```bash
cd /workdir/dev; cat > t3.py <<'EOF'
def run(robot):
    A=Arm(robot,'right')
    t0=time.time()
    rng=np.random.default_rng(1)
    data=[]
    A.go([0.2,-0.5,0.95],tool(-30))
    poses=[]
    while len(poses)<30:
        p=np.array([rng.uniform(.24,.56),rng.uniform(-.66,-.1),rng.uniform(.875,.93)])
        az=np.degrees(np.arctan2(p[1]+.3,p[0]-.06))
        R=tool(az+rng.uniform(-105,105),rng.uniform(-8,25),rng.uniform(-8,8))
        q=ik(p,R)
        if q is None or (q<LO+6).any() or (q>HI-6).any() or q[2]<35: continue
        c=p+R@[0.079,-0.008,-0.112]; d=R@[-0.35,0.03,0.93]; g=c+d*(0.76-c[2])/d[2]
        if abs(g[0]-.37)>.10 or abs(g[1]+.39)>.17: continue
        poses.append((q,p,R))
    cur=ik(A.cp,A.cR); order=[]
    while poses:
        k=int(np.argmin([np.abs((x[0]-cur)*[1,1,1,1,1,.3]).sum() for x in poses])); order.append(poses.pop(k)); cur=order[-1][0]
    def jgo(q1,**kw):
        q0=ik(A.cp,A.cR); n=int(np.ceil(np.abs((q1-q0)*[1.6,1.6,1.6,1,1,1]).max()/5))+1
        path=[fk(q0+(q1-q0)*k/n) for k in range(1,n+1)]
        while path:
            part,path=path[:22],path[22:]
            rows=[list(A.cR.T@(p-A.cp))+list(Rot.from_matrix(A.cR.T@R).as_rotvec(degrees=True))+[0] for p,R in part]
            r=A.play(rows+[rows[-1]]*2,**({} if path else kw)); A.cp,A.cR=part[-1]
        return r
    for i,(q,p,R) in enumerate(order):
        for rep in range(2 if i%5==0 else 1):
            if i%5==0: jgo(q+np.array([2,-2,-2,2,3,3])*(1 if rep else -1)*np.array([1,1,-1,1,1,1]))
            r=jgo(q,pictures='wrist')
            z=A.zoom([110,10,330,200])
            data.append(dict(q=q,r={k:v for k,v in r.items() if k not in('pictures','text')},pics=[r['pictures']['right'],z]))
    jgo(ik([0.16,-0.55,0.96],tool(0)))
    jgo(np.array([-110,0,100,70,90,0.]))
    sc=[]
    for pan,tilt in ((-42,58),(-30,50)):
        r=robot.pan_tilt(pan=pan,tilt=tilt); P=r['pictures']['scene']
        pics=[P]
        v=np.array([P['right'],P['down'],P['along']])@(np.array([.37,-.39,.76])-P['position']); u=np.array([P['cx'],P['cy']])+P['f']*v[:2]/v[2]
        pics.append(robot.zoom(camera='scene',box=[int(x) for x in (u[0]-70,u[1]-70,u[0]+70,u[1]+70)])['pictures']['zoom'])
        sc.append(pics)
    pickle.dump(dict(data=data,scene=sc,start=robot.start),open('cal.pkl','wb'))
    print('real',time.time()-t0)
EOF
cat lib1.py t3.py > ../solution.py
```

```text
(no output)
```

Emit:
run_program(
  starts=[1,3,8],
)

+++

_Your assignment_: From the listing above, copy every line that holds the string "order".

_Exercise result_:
    cur=ik(A.cp,A.cR); order=[]
        k=int(np.argmin([np.abs((x[0]-cur)*[1,1,1,1,1,.3]).sum() for x in poses])); order.append(poses.pop(k)); cur=order[-1][0]
    for i,(q,p,R) in enumerate(order):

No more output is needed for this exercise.